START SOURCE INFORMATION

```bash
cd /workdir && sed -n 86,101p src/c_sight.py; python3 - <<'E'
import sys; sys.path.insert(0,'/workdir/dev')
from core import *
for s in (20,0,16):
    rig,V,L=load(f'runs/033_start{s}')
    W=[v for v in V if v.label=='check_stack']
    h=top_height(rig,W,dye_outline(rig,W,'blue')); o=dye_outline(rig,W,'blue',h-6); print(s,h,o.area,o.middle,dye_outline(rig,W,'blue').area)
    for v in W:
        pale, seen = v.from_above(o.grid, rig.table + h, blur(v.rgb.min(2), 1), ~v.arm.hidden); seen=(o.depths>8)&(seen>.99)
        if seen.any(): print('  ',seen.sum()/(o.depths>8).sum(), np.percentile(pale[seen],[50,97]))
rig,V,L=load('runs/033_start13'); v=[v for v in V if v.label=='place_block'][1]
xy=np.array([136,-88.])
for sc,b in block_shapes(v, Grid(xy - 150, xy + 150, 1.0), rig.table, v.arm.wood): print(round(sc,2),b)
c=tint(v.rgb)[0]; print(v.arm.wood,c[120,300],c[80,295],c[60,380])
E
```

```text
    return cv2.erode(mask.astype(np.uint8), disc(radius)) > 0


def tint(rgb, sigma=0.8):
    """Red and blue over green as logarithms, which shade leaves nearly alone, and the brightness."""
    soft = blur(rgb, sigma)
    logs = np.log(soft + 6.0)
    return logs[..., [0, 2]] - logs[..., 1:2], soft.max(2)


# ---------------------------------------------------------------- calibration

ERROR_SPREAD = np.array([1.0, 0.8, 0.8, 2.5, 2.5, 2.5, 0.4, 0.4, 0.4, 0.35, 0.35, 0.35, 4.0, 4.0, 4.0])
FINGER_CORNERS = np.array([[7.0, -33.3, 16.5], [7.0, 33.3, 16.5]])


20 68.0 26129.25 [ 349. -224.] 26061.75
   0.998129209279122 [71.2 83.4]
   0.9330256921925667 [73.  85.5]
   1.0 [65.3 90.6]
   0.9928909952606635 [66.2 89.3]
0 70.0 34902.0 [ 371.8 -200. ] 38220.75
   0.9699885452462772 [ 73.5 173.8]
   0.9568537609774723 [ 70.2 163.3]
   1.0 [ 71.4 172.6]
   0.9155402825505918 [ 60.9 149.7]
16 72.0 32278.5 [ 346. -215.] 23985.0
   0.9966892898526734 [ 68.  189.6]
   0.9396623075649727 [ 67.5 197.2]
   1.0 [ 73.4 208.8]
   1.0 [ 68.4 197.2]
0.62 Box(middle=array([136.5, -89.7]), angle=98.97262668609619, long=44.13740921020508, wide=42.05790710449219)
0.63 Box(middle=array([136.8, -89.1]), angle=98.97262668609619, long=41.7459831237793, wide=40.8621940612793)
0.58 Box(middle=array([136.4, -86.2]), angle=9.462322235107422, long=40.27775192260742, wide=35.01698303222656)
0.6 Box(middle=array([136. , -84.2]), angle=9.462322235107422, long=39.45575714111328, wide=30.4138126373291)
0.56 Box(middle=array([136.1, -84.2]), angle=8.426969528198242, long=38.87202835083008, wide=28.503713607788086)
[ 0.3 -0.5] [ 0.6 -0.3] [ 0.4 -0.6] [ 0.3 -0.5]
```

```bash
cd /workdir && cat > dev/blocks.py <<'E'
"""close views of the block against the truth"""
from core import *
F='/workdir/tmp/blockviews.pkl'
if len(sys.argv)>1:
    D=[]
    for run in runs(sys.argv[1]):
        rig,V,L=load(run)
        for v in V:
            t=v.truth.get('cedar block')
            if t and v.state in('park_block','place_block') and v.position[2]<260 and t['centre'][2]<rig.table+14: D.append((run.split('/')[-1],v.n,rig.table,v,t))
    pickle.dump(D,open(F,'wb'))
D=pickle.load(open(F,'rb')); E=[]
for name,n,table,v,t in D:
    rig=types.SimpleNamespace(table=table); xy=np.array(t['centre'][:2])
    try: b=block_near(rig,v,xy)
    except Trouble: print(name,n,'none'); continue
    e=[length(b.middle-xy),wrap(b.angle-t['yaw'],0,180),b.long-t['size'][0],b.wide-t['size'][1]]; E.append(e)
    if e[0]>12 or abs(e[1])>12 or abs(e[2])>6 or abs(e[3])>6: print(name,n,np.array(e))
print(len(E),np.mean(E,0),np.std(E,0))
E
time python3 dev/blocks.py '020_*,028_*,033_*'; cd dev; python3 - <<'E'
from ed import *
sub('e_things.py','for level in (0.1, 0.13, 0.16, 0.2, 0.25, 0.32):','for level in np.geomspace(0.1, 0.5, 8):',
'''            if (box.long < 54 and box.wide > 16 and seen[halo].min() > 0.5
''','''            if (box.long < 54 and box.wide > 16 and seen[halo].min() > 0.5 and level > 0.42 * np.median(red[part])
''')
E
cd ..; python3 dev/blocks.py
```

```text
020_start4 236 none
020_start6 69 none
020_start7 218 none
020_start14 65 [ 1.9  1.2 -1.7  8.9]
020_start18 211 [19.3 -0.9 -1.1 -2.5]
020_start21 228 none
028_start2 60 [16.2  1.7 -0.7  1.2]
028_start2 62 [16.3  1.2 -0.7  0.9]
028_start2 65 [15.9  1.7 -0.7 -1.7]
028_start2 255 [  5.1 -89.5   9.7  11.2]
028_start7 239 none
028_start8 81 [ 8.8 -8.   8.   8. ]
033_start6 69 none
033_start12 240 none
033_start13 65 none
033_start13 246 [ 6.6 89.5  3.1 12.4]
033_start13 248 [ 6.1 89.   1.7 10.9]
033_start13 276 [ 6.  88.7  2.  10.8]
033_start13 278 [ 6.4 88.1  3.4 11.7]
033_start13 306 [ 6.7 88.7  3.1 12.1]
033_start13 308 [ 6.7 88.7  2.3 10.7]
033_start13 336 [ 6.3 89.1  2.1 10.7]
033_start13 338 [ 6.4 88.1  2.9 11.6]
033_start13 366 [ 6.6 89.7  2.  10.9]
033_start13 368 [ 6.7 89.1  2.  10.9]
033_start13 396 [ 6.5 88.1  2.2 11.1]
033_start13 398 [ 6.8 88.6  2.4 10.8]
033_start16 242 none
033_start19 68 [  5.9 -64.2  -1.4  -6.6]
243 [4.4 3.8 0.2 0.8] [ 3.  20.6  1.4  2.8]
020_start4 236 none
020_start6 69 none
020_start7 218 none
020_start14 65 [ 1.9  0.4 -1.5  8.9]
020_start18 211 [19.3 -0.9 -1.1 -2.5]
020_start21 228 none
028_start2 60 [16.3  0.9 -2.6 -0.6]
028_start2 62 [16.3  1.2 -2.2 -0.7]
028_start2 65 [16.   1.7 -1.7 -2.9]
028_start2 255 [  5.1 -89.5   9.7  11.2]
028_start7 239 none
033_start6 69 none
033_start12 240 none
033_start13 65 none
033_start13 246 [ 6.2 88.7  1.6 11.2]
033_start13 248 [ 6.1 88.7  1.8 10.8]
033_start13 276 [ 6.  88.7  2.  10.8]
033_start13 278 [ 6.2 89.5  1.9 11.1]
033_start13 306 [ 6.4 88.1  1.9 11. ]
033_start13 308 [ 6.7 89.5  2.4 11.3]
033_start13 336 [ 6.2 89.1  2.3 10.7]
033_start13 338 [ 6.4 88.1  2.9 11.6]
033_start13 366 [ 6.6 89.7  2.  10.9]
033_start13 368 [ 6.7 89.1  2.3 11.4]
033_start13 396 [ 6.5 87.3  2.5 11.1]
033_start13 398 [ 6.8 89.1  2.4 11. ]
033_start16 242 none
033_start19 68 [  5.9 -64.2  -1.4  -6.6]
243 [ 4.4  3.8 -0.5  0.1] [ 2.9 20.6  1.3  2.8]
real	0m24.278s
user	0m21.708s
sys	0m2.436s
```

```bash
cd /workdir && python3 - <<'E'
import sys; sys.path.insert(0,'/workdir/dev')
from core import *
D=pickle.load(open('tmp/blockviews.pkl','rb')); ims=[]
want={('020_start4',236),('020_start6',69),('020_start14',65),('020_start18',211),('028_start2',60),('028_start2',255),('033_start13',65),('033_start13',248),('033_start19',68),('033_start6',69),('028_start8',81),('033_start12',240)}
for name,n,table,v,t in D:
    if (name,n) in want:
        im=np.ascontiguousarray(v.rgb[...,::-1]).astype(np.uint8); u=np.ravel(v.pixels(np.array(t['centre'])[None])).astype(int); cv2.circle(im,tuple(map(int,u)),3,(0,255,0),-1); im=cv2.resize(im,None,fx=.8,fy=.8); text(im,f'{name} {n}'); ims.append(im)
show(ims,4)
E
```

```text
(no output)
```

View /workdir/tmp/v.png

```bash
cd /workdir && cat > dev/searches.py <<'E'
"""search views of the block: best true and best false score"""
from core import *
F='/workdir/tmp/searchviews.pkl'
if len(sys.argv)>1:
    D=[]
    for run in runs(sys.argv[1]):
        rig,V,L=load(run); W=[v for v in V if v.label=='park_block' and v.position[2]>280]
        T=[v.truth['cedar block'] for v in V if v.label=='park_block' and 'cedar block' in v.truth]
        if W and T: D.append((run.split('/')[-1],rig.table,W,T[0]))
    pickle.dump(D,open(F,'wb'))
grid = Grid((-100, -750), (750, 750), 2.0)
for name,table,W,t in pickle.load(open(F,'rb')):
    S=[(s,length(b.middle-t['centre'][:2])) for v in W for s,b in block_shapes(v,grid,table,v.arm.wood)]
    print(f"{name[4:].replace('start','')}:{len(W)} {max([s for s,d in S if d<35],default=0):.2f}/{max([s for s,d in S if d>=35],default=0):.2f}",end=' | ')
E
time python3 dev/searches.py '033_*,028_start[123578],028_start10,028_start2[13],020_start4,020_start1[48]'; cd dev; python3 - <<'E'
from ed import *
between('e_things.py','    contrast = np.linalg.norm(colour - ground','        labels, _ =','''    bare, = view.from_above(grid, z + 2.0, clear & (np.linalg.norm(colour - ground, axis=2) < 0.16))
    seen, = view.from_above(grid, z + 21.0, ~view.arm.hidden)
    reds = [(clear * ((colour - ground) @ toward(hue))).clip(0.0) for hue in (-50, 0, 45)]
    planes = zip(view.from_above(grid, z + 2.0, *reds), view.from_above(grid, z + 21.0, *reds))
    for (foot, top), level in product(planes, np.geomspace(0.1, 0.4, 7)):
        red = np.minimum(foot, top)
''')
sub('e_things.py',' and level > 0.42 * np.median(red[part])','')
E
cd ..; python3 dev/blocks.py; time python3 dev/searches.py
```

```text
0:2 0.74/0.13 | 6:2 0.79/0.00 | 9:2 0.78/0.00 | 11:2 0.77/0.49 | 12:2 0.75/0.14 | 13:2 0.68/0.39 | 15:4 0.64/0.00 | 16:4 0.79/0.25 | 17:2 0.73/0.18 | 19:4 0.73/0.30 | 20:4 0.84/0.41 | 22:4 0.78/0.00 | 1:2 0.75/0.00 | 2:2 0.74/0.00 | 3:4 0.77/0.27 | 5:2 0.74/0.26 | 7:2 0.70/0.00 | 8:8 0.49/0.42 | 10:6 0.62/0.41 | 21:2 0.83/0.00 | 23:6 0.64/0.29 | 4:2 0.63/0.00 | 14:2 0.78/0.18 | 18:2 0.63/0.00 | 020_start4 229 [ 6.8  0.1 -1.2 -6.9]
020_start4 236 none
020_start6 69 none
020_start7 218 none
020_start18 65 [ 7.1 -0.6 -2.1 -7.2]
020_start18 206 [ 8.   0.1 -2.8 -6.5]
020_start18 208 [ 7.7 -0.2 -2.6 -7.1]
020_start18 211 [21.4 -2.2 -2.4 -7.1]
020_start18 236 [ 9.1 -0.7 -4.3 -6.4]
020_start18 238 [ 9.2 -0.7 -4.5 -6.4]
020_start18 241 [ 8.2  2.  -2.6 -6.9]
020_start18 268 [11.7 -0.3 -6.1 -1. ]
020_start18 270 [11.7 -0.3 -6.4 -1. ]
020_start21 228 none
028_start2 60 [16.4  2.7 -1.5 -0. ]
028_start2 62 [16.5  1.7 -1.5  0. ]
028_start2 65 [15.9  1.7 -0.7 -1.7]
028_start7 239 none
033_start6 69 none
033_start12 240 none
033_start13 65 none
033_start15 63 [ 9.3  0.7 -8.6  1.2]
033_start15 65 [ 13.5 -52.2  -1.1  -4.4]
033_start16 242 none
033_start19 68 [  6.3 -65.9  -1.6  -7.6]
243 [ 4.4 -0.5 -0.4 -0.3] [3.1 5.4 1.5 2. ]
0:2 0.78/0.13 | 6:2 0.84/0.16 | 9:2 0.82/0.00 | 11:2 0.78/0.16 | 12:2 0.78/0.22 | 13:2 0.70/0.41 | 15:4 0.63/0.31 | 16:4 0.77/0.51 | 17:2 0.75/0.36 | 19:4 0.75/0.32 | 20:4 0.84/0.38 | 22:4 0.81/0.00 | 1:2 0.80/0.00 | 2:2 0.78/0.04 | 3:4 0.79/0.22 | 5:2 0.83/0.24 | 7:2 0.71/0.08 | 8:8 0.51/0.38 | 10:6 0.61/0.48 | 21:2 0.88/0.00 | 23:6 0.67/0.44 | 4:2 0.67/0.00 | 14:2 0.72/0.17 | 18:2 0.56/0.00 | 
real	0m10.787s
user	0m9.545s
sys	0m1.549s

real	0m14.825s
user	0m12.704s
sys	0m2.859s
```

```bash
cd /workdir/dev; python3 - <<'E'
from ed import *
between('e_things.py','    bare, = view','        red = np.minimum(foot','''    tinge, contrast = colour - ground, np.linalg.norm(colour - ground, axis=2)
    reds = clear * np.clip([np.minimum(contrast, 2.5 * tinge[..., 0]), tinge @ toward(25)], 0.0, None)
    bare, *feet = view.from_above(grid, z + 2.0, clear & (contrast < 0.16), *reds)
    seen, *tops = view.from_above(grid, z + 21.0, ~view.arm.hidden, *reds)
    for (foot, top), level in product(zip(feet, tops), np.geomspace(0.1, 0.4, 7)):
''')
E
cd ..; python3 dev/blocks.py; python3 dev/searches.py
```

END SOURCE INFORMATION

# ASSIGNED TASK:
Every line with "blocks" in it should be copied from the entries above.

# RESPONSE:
cd /workdir && cat > dev/blocks.py <<'E'
time python3 dev/blocks.py '020_*,028_*,033_*'; cd dev; python3 - <<'E'
cd ..; python3 dev/blocks.py
cd ..; python3 dev/blocks.py; time python3 dev/searches.py
cd ..; python3 dev/blocks.py; python3 dev/searches.py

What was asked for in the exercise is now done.